Nostalgia Sunday – Searching for Paradise Lost
Director Avi Mograbi’s new film, Once I Entered a Garden”, explores the idea of a Middle East that once existed, where the borders that today divide hostile nations had not yet been established. It is also, the filmmaker states, “A Middle East in which metaphorical boundaries also do not exist.”
The film is both documentary and fantasy, starting with an imagined encounter between Mograbi and his grandfather, Ibrahim, before the family’s ancestral home in Damascus in 1920. What language will they speak?, he wonders. Mograbi resolves to learn Arabic and in real-life, begins studies with tutor Ali Al-Azhari, who is a central figure in the documentary.

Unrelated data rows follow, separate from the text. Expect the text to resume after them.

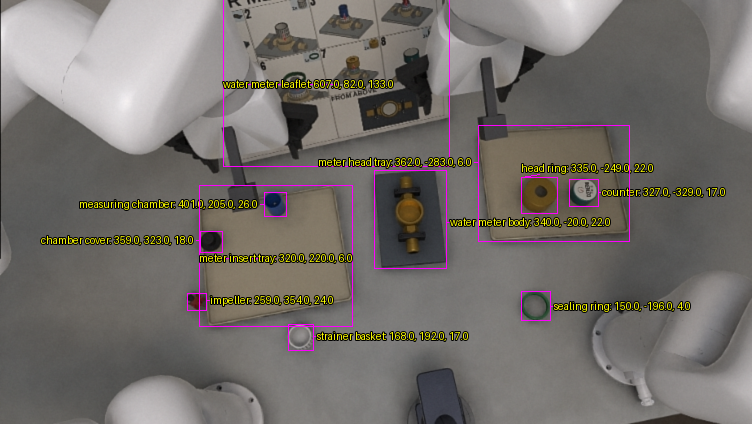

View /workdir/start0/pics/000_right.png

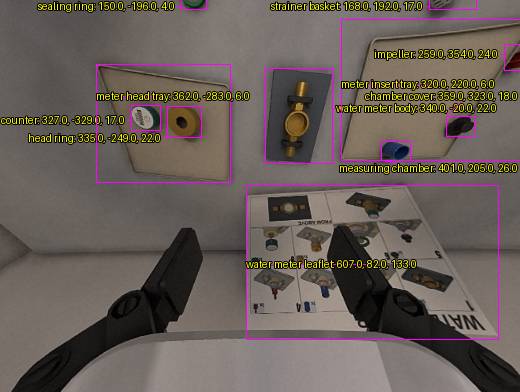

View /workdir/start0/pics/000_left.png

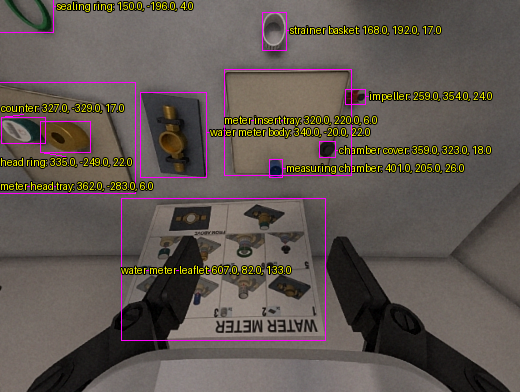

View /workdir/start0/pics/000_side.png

A Palestinian Arab born in Saffuriyya near Nazareth, Al Azhari is described by Mograbi as “a refugee in his own homeland”, living in Tel Aviv, married to a Jewish woman and father to a young daughter. Al Azhari’s way of life, Mograbi says, “poses a challenge to the central value — separation — of both of Palestinian and Jewish society alike.”
In Mograbi’s grandfather’s time, there was pan-regional social and commercial contact. In one scene, Al Azhari assists Mograbi in searching for his ancestors in business directory dated 1938-39, covering the nations of Lebanon, Syria and Palestine.
According to the Hollywood Reporter, “The directory – published in three languages (French, English and Arabic) – is one of many references made to the diaspora that existed in that section of the Middle East before it was sliced up along religious lines, and Mograbi and Al Azhari spend much of the movie discussing how their respective cultural heritages were upended by events following the Second World War.”
“After visiting sites in Tel Aviv and Jaffa, the two friends ultimately make their way to Al Azhari’s birthplace, where they are confronted with yet another case of the absurd realities governing the land. While the men are clearly used to such obstacles by now, the young Yasmin [Al Azhari] is not, and her reaction provides an indication as to how future generations may grow to accept their nation’s dark heritage.”